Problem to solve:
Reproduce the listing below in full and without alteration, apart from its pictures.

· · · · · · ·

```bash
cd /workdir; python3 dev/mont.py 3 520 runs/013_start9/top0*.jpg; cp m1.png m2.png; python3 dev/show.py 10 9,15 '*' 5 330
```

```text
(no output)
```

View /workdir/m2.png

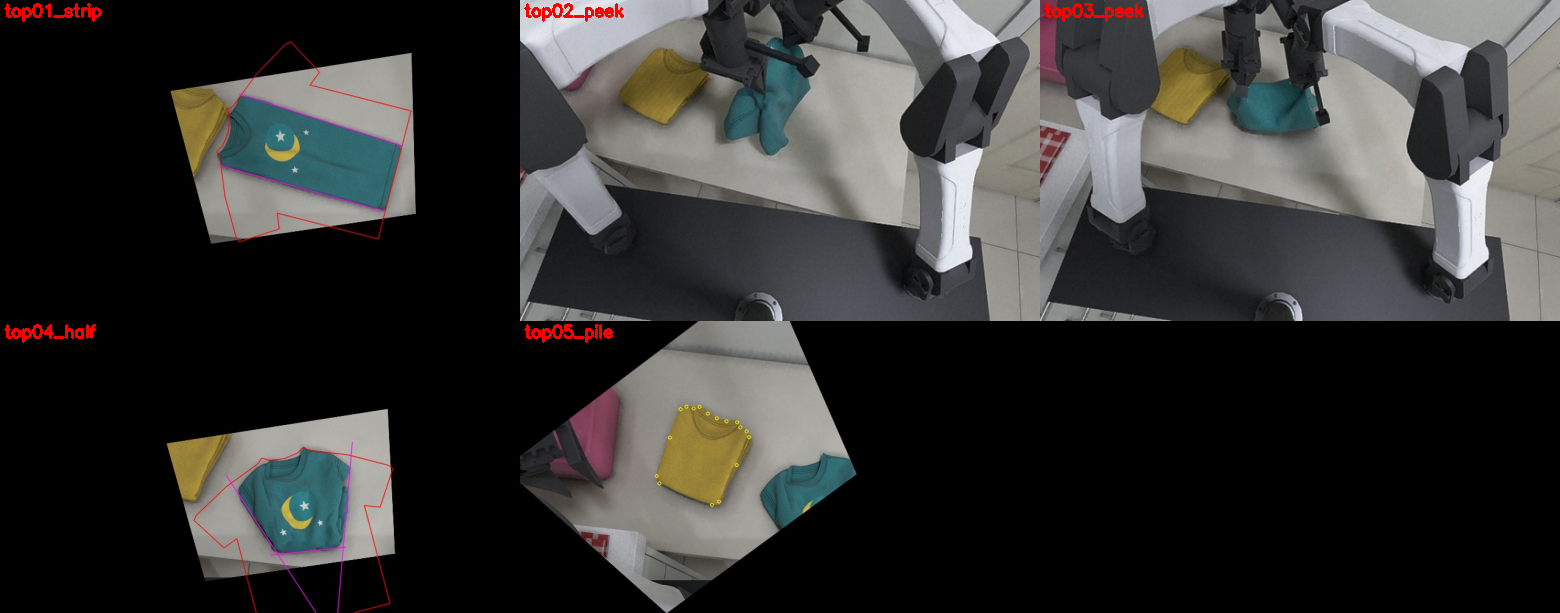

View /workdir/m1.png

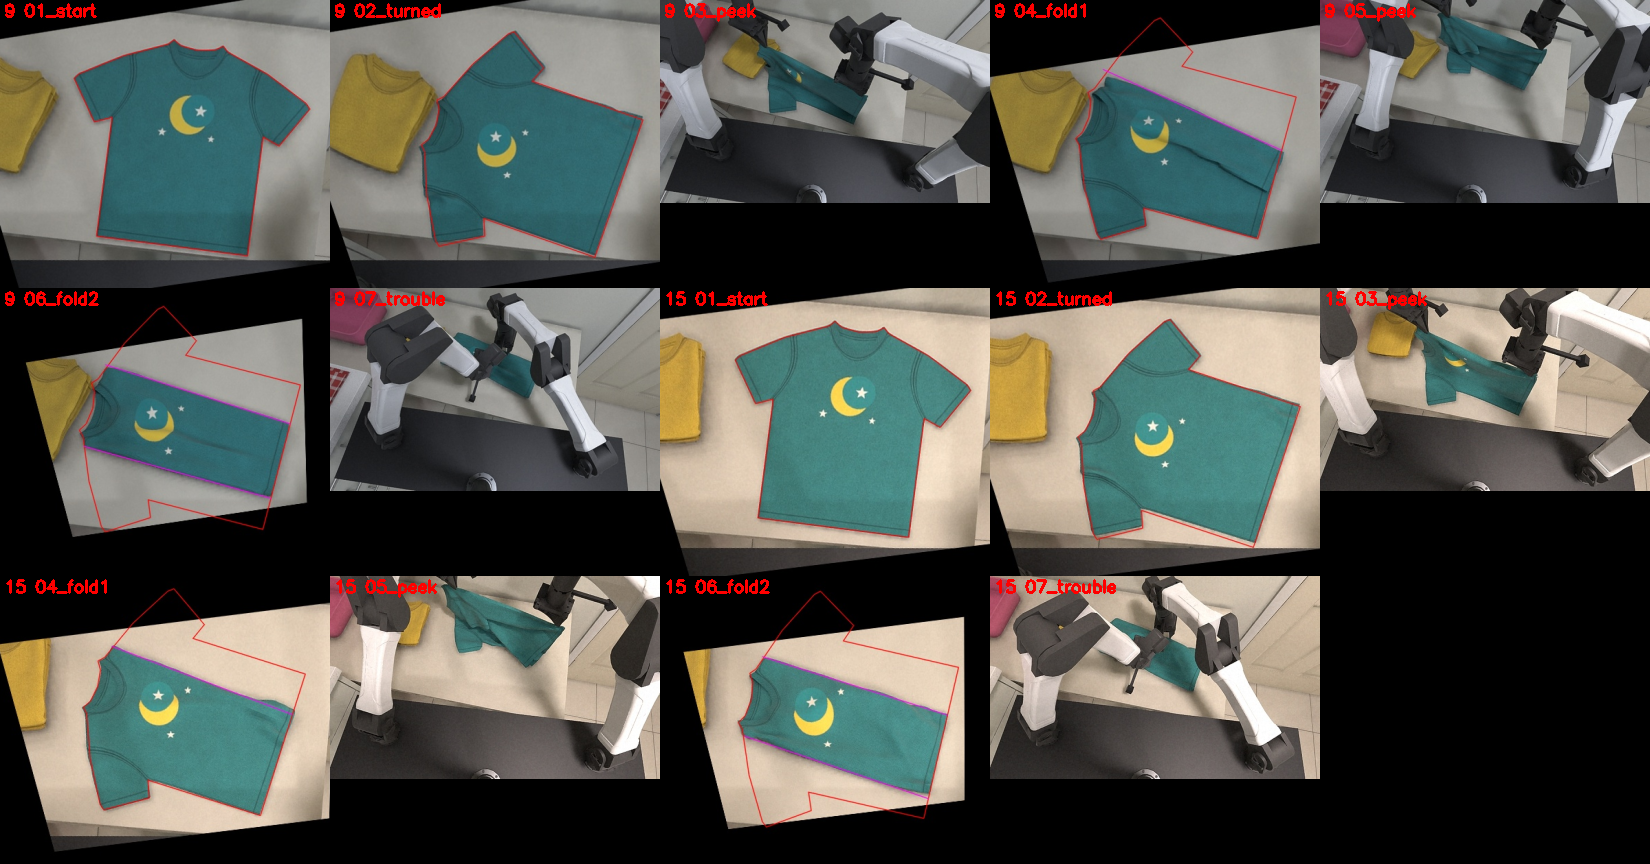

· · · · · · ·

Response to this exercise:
```bash
cd /workdir; python3 dev/mont.py 3 520 runs/013_start9/top0*.jpg; cp m1.png m2.png; python3 dev/show.py 10 9,15 '*' 5 330
```

```text
(no output)
```

View /workdir/m2.png


View /workdir/m1.png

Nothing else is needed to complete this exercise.